Anyone old enough to remember the television series “Dragnet” no doubt remembers the title of today’s post as Jack Friday’s famous catch phrase. Only it wasn’t. He never uttered those exact words in any episode, although he commonly said, “All we want [or “know”] are the facts, ma’am.” Nor was his name Jack Friday. It was Joe Friday, played by Jack Webb.
Verifying the accuracy of names, dates, quoted material, product claims, statistics, allegations and the like is (or should be) part of every writer’s due diligence before publishing, and most professional writers take this fact-checking responsibility seriously. But even conscientious writers can make cringeworthy gaffes by failing to double-check the little things or to confirm what they think they know.
You know the maxim about what happens when you assume? Keep that in mind when reviewing your (or anyone else’s) documents for accuracy before giving them the green light.
In my first year of college (many moons ago), my English professor returned a paper to me, lauding my “formidable analysis” but questioning whether, in one place, I’d meant to say “eschew.” No, no I hadn’t. “Espouse” was the word I’d wanted. Similarly, a document we reviewed recently at ProofreadNOW.com contained this sentence: “Teamwork will help employees develop more skills themselves and more apathy [read: empathy] toward each other.”

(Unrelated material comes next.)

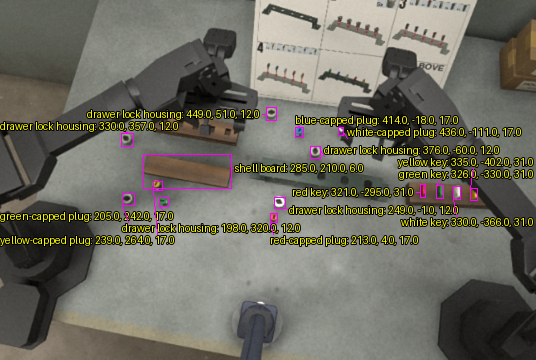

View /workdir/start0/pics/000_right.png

If you’re going to use words you’re unsure about, look them up. Even if you’re 99 percent certain you’ve used the right word and spelled it correctly, erase the 1 percent of doubt by consulting a dictionary. Believe me, it’s time well spent.
Another common mistake is confusing the meanings of similar holidays, as in this sentence from a document that came in last week: “[Company name] celebrates Labor Day by honoring veterans every day.” (Actually, Labor Day honors all working people; Veterans Day honors military veterans and war victims; Memorial Day honors those who died in active military service.) Taking a minute to search “Labor Day meaning” online would have prevented the error.
We Don’t Fact Check, But …
Fact checking is undoubtedly important, especially if you don’t want to end up on a year-end list of worst media blunders (although writing the corrections would, I think, be great fun). Because the writer is in the best position to verify what he or she writes about, we don’t offer fact checking per se as part of ProofreadNOW.com’s services.
But we DO look for and correct the kinds of potentially embarrassing errors noted above — those “general knowledge” or obvious errors that writers can make (and editors can sometimes overlook) by taking what they know for granted. So, in addition to checking a calendar to confirm days and dates match and confirming URLs and links are valid, we’ve verified and queried or corrected errors such as the following:
- “Caesar’s Palace” to “Caesars Palace” (no apostrophe)
- “Society of Cardiovascular Anesthetists” to “Society of Cardiovascular Anesthesiologists”
- “Greg Abbot” (Texas governor) to “Greg Abbott”
- “Kevin Brady” (in a reference to a Pennsylvania U.S. representative) to “Robert Brady”
- “Montana” (in a reference to the least populated state) to “Wyoming”
If the information is likely widely known by the intended audience and can be easily confirmed with a quick online search, we’ll check it and, if necessary, correct it. If a statement seems off or can’t be easily verified, we’ll query it. But because our editors aren’t subject matter experts in the wide array of material we see, we rely on our clients to be on the front line of fact checking … just like Joe Friday.